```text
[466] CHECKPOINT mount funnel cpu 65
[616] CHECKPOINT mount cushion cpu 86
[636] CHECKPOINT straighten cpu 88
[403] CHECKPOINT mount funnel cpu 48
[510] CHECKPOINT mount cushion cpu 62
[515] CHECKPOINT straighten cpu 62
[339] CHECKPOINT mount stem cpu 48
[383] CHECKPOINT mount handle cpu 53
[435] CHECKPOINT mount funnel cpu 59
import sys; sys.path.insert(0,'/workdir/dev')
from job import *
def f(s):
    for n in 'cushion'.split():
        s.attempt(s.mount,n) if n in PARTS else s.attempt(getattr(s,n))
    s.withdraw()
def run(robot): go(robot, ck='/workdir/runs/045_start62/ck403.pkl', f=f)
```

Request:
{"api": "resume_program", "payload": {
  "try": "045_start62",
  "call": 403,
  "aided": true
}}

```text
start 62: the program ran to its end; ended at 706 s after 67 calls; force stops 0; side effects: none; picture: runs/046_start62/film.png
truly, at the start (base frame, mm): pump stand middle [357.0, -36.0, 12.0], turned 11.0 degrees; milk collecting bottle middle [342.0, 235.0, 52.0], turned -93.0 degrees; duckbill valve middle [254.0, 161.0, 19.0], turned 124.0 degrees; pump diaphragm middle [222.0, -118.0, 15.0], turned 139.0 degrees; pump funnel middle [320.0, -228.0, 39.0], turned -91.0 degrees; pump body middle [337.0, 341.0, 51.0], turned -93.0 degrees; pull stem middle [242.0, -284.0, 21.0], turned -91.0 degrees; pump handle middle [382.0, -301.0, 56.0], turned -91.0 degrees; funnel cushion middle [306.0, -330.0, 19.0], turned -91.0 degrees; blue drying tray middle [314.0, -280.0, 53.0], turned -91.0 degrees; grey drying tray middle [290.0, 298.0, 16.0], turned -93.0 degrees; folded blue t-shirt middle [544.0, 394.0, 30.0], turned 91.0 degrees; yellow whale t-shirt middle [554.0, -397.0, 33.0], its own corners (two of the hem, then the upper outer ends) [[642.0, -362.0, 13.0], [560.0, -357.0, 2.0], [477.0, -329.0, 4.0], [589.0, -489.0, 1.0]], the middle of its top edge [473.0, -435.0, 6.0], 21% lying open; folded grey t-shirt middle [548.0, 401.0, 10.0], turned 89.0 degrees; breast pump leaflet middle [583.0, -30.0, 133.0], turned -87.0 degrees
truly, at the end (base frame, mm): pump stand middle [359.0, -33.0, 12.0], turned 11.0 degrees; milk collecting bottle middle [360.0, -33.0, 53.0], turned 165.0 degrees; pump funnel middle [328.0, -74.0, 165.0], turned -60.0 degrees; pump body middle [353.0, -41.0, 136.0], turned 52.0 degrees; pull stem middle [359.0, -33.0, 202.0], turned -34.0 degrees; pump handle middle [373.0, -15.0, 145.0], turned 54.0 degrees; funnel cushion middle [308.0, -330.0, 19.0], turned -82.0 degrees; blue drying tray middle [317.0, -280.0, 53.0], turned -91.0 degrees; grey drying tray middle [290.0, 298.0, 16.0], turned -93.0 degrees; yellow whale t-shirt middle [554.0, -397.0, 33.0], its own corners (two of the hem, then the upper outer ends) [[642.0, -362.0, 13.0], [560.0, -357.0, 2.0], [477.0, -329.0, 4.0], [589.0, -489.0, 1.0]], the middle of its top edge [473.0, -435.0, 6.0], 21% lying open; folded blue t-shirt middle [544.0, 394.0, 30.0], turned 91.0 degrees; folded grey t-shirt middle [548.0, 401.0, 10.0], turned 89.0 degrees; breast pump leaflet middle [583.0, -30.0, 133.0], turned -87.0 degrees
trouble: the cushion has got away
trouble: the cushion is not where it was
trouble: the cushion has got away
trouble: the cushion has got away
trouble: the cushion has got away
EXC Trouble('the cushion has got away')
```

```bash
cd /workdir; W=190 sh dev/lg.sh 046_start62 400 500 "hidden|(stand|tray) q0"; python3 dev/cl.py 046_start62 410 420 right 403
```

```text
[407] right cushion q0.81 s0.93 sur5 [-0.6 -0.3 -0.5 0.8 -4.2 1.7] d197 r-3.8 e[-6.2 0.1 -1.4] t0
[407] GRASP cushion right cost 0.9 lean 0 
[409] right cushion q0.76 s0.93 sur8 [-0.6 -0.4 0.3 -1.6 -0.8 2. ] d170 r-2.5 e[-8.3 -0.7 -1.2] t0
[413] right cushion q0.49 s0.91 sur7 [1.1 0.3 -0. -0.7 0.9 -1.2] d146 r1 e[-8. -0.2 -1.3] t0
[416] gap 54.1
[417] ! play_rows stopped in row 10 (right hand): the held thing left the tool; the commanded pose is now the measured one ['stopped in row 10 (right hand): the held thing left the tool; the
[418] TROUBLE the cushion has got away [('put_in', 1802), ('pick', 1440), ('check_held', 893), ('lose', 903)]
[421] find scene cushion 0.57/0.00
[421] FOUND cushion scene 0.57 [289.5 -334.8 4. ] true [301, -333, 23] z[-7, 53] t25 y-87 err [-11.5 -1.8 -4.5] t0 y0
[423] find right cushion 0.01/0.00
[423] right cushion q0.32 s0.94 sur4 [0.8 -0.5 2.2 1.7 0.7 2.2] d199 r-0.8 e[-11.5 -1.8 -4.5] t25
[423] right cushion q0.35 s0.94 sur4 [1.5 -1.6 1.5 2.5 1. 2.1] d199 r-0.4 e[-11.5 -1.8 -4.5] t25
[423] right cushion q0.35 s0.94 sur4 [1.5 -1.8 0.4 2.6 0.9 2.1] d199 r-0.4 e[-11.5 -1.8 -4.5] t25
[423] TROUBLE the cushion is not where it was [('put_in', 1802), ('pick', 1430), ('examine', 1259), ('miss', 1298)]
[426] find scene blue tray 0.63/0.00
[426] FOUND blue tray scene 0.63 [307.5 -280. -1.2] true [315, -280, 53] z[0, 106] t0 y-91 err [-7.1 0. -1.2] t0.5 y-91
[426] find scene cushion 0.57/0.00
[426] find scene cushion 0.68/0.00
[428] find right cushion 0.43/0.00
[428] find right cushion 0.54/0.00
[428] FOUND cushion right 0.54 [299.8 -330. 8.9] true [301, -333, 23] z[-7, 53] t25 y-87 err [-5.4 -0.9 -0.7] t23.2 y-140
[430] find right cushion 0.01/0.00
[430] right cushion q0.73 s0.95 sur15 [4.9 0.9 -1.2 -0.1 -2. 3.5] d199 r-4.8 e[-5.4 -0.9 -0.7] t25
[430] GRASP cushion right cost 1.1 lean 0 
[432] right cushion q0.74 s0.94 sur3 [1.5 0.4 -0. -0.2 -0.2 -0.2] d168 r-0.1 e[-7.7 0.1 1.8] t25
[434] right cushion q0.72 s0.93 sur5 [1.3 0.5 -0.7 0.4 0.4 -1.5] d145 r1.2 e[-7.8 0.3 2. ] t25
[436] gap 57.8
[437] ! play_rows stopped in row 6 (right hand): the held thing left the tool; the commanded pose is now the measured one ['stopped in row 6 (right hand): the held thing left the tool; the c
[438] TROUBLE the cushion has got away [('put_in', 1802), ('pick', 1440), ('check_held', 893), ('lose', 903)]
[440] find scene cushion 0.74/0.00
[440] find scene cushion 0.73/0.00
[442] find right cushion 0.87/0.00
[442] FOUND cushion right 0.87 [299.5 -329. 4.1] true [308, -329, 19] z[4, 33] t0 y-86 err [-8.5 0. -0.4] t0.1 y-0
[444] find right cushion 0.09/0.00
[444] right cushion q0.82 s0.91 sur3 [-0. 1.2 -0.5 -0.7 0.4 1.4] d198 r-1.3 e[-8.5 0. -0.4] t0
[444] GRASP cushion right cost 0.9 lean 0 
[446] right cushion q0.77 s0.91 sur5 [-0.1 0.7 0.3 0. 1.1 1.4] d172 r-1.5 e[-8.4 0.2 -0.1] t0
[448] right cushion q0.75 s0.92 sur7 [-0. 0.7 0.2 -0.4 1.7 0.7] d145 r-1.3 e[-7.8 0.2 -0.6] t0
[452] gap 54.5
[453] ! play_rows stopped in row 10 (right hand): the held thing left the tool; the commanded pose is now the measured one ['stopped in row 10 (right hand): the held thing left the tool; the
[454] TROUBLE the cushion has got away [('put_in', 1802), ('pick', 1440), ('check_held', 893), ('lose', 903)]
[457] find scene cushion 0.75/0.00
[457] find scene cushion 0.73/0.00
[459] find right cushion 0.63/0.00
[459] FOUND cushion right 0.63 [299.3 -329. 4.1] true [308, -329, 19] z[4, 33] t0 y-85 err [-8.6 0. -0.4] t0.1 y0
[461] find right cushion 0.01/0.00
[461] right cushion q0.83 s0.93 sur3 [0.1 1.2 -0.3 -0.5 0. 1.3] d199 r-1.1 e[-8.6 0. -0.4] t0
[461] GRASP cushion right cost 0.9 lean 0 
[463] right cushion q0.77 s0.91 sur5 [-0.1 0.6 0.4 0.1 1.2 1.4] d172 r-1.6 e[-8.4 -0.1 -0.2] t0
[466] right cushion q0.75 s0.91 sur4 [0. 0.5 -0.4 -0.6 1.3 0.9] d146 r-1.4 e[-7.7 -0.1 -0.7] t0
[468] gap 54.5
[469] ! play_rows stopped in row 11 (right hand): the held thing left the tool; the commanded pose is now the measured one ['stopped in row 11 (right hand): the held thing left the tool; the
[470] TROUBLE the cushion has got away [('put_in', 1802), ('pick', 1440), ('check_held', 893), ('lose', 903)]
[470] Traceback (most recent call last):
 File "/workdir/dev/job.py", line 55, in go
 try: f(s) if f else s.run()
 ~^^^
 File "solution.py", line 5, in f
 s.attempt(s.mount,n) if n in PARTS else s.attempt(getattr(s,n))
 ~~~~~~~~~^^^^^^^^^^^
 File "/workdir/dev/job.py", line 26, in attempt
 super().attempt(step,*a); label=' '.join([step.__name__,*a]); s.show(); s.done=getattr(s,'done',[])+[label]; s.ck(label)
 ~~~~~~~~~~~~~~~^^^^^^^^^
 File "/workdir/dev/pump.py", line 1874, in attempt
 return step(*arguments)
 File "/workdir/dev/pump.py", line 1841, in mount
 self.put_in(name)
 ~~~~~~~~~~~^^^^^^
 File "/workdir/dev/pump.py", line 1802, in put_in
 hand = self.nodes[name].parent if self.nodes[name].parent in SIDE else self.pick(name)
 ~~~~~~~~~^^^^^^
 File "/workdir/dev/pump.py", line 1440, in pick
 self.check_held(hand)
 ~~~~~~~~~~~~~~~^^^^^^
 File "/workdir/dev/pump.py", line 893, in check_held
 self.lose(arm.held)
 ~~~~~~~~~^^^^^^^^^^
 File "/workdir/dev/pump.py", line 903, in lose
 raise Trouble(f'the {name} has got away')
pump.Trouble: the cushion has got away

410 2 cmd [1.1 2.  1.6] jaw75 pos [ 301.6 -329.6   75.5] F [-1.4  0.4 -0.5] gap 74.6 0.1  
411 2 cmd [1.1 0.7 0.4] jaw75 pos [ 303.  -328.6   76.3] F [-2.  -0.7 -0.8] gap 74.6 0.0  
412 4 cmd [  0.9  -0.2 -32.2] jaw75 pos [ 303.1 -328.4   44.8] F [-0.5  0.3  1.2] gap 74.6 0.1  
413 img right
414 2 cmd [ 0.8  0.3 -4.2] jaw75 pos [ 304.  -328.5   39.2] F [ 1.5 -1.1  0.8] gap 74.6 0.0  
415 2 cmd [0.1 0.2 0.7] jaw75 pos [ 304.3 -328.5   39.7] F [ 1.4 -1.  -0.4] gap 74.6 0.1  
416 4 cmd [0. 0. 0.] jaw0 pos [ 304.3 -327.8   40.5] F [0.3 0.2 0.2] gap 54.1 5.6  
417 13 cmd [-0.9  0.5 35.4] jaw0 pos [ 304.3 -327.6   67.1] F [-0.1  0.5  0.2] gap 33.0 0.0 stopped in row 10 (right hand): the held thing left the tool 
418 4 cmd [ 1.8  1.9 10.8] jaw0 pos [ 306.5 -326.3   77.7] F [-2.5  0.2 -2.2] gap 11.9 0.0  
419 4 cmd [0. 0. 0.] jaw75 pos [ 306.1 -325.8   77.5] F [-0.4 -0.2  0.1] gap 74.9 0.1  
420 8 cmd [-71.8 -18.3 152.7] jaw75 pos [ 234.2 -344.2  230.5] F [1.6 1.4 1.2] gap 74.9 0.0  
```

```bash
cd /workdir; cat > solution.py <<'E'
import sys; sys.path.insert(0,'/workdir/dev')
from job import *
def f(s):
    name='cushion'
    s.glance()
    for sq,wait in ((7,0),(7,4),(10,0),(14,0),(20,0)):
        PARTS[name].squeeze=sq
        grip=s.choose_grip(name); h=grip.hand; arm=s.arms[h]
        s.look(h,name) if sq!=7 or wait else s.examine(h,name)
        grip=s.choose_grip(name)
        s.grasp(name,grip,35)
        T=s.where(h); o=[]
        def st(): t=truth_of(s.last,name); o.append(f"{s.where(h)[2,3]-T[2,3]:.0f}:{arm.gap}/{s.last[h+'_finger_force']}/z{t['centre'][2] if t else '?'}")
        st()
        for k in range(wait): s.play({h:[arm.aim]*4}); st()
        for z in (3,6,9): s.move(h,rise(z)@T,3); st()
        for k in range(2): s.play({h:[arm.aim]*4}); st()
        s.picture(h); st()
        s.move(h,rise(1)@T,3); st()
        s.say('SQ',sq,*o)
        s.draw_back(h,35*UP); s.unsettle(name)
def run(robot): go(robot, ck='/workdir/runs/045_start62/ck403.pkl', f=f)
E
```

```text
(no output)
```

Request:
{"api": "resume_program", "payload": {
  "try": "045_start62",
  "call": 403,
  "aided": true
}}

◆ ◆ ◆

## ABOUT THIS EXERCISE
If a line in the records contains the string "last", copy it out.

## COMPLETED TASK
[470] Traceback (most recent call last):
        def st(): t=truth_of(s.last,name); o.append(f"{s.where(h)[2,3]-T[2,3]:.0f}:{arm.gap}/{s.last[h+'_finger_force']}/z{t['centre'][2] if t else '?'}")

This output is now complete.